Diretor de observatório avalia que punir racismo é importante, 'mas precisamos educar'
Por Glauber Guerra, do Rio de Janeiro / Nuno Krause
O diretor do Observatório da Discriminação Racial no Futebol, Marcelo Carvalho, avalia que punir casos de racismo no futebol é importante, mas é preciso também educar e conscientizar as pessoas. Ele esteve presente, nesta quarta-feira (24), no Seminário de Combate ao Racismo e à Violência no Futebol, proposto pela Confederação Brasileira de Futebol (CBF).
"Foi debatida muito a questão da perda de pontos, eu acho ela fundamental, mas precisamos avançar. Precisamos pensar na educação e na conscientização. O torcedor que comete um ato racista nem sempre é o racista. Ele se criou em uma sociedade racista e está reproduzindo. Ele precisa entender o que está fazendo. É ter esse trabalho de debate. Esse é o primeiro passo.

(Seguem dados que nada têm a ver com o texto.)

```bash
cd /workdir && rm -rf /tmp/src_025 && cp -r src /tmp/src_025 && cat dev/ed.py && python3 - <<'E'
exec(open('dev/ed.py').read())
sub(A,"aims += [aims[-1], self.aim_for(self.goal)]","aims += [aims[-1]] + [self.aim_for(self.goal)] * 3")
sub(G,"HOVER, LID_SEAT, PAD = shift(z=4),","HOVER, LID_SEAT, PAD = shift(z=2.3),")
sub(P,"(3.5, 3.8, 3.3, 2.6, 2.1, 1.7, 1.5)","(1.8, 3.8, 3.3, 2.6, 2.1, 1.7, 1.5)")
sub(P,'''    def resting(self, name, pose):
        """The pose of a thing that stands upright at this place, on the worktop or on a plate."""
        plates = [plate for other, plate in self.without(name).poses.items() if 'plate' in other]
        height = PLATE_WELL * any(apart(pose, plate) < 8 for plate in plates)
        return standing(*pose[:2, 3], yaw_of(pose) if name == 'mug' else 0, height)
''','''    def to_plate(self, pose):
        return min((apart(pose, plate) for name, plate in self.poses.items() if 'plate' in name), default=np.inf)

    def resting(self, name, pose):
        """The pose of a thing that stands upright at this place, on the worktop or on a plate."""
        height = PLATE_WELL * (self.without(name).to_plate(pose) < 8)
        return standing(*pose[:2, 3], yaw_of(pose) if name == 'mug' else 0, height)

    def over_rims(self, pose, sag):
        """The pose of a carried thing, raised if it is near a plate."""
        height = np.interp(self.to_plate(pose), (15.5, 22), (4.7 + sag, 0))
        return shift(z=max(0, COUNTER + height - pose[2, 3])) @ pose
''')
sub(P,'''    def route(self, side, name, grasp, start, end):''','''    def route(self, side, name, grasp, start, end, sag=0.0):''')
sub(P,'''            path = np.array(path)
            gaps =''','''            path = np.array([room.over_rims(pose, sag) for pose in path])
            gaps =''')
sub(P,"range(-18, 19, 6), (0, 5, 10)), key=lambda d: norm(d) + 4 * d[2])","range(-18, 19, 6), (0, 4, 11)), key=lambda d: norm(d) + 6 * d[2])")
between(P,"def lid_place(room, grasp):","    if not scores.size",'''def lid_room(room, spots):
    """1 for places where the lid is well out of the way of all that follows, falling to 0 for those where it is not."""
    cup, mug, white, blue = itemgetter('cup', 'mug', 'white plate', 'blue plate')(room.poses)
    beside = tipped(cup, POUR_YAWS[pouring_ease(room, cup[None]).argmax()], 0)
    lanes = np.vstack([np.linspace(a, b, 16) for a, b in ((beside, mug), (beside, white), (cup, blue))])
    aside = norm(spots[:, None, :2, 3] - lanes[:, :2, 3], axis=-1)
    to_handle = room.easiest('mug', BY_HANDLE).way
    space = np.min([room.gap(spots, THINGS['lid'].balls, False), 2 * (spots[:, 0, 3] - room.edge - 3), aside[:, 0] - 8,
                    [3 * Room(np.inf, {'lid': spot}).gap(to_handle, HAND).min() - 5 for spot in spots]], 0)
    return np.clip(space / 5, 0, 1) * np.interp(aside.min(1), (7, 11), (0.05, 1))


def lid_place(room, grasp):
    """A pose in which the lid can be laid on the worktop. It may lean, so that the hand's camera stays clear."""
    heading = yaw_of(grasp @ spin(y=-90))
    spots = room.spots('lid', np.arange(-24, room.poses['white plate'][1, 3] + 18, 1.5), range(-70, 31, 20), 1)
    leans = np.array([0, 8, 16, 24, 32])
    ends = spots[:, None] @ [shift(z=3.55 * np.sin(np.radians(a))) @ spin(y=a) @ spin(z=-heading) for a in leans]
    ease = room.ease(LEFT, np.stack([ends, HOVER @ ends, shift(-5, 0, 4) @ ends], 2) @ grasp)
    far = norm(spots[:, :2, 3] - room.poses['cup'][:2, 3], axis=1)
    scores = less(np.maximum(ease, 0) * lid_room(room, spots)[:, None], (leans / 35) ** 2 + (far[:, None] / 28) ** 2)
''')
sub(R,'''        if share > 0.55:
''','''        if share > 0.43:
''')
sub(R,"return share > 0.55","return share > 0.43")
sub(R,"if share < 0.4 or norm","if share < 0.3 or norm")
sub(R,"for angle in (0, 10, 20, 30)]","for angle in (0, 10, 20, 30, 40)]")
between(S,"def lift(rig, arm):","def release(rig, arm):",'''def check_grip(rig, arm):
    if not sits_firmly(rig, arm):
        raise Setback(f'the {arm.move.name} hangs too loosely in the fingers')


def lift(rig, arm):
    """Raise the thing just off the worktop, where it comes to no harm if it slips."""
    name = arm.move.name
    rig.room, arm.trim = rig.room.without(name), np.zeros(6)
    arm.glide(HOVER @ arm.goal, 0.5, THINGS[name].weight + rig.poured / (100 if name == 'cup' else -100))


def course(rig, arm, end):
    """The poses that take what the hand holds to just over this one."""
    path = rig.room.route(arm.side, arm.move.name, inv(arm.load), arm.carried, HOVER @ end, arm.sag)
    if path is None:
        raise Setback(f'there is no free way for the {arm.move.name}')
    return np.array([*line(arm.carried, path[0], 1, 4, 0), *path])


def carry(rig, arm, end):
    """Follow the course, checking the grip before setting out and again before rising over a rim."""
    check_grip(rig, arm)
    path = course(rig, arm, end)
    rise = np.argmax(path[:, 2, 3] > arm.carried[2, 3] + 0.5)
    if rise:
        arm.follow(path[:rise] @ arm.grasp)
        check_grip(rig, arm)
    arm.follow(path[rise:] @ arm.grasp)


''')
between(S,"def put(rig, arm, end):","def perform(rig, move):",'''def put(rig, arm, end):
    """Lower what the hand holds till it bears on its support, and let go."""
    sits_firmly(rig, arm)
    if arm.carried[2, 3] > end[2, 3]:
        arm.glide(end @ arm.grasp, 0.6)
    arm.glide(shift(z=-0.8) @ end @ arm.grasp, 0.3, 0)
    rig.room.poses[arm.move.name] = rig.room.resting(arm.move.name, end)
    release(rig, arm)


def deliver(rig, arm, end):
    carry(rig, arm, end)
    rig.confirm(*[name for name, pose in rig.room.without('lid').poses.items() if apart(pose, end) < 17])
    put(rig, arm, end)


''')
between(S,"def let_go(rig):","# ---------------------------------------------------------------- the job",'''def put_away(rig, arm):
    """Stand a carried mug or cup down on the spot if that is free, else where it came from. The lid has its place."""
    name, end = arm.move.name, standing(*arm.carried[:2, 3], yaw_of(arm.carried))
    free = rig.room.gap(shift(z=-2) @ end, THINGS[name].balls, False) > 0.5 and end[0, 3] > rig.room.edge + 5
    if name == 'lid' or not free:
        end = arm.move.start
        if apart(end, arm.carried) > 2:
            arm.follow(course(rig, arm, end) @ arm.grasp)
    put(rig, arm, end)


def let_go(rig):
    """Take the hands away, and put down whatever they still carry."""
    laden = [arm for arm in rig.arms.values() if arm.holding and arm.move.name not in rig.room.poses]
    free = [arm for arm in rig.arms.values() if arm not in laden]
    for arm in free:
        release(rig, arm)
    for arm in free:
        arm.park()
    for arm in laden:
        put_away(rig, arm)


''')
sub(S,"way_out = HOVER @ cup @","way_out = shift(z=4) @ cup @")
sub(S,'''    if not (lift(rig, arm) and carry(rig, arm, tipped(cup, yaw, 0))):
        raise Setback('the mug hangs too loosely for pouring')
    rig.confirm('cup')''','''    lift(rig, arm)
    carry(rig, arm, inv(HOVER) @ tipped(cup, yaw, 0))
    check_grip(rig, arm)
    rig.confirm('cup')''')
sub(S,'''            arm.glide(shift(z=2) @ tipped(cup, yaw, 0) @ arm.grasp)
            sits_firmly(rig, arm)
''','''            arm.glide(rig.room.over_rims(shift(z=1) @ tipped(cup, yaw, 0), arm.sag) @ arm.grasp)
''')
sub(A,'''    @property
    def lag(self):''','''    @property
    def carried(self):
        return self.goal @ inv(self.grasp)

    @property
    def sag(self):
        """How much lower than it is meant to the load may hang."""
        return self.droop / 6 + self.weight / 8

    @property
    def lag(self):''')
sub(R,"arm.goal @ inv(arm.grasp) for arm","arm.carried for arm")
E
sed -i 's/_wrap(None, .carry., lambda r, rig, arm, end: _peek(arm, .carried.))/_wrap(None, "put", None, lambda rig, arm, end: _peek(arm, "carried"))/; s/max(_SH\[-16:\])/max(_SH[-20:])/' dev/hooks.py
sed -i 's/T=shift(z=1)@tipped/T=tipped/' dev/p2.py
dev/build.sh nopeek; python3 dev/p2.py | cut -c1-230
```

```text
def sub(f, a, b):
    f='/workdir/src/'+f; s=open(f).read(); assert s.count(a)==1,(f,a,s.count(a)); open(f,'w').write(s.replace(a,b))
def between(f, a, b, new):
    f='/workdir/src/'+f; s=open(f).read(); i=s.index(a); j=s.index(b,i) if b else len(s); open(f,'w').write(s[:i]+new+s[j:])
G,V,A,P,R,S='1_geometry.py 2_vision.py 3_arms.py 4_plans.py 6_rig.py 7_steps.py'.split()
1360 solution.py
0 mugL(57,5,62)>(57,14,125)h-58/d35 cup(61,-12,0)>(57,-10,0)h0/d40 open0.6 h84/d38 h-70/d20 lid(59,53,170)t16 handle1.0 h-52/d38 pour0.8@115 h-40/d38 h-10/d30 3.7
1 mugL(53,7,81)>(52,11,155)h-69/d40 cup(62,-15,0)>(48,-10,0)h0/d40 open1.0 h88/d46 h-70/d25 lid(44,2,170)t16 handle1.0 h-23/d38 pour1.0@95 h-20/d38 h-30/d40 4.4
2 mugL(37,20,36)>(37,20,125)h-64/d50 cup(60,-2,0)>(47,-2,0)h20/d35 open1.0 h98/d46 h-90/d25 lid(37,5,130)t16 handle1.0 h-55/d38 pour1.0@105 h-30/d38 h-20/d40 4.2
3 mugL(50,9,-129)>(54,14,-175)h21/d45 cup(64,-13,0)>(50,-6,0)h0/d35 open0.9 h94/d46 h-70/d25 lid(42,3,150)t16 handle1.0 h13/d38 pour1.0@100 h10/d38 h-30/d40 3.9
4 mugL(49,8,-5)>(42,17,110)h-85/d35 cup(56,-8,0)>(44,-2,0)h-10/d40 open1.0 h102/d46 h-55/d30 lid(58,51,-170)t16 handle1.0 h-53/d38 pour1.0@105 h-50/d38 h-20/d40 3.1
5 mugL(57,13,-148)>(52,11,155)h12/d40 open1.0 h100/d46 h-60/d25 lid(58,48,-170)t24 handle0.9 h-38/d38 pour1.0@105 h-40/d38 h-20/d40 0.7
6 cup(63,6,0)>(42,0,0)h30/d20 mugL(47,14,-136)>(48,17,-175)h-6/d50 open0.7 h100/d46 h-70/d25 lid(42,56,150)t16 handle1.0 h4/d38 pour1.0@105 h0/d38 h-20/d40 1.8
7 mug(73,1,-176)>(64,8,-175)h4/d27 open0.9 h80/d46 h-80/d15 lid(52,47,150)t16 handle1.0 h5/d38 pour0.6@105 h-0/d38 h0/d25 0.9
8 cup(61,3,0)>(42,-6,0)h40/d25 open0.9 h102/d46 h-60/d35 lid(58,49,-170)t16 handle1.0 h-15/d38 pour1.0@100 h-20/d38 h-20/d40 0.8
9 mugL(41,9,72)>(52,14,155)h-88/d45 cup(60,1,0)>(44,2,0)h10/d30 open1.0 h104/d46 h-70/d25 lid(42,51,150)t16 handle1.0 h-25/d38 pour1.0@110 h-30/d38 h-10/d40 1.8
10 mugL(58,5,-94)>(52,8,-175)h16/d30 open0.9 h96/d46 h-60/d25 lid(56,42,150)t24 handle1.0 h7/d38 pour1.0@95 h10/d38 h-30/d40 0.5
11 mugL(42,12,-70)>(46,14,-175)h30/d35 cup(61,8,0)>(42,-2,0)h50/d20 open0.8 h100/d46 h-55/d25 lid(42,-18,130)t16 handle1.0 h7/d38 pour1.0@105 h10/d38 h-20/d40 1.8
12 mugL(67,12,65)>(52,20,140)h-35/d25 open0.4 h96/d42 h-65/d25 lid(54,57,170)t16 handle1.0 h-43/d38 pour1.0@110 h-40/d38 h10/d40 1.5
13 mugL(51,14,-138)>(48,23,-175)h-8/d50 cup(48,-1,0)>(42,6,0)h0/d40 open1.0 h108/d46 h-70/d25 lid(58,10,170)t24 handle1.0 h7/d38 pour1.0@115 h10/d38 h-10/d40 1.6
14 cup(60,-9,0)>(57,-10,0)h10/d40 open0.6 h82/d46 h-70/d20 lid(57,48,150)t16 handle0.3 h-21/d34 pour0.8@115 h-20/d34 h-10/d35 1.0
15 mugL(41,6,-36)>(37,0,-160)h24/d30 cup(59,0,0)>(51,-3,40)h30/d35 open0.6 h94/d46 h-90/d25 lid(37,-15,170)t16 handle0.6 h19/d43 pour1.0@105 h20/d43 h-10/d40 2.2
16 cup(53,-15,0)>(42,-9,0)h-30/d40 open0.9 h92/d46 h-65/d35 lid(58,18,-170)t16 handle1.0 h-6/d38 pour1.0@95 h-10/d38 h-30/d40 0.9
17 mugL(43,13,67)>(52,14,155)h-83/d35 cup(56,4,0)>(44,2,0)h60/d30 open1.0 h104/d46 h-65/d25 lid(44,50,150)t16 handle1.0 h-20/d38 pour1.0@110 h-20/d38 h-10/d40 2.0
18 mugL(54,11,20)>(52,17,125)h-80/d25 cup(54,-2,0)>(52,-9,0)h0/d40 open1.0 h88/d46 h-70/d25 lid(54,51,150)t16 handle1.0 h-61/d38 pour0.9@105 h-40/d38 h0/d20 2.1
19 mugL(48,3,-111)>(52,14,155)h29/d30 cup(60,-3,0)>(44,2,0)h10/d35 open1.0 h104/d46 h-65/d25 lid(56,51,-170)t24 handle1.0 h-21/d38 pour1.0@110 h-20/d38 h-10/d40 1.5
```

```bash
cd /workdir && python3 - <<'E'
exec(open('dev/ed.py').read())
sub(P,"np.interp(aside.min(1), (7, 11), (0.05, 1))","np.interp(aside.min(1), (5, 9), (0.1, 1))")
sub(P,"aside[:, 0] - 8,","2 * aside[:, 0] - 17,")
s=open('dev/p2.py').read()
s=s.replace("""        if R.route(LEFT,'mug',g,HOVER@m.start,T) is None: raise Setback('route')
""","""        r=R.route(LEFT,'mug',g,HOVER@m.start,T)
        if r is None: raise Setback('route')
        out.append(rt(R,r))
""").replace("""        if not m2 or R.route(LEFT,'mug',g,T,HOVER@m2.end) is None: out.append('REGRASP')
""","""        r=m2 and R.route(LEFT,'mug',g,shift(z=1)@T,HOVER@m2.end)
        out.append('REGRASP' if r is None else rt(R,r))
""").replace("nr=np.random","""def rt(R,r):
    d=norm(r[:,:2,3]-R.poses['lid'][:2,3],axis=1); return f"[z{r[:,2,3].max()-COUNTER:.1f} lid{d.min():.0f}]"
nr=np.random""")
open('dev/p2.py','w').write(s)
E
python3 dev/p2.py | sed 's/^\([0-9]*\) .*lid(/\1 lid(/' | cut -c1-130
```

Antes de pensar em punir, precisamos educar, conversar", avaliou.
O evento marcou também o anúncio da parceria da entidade com o observatório, que durará quatro anos, período do mandato do atual presidente, Ednaldo Rodrigues.
"É a CBF se comprometendo com a sociedde, reconhecendo o trabalho do observatório, e tirando de debaixo do tapete uma série de casos de racismo que a sociedade vem denunciando. É fundamental que esse evento aconteça aqui e que a CBF compre essa briga", pontuou.
O trabalho será semelhante ao que o Observatório já faz, mas agora com apoio da CBF.
"O trabalho do observatório existe há oito anos, com essa coleta de dados, um trabalho quase amador. Agora, em 2022, assinamos uma parceria com a CBF para quatro anos. Vamos desenvolver o relatório e trazer esses dados para dentro da Casa do Futebol. Vamos projetar o tamanho do problema para que dentro da CBF a gente discuta o que fazer com esses casos de racismo", explicou.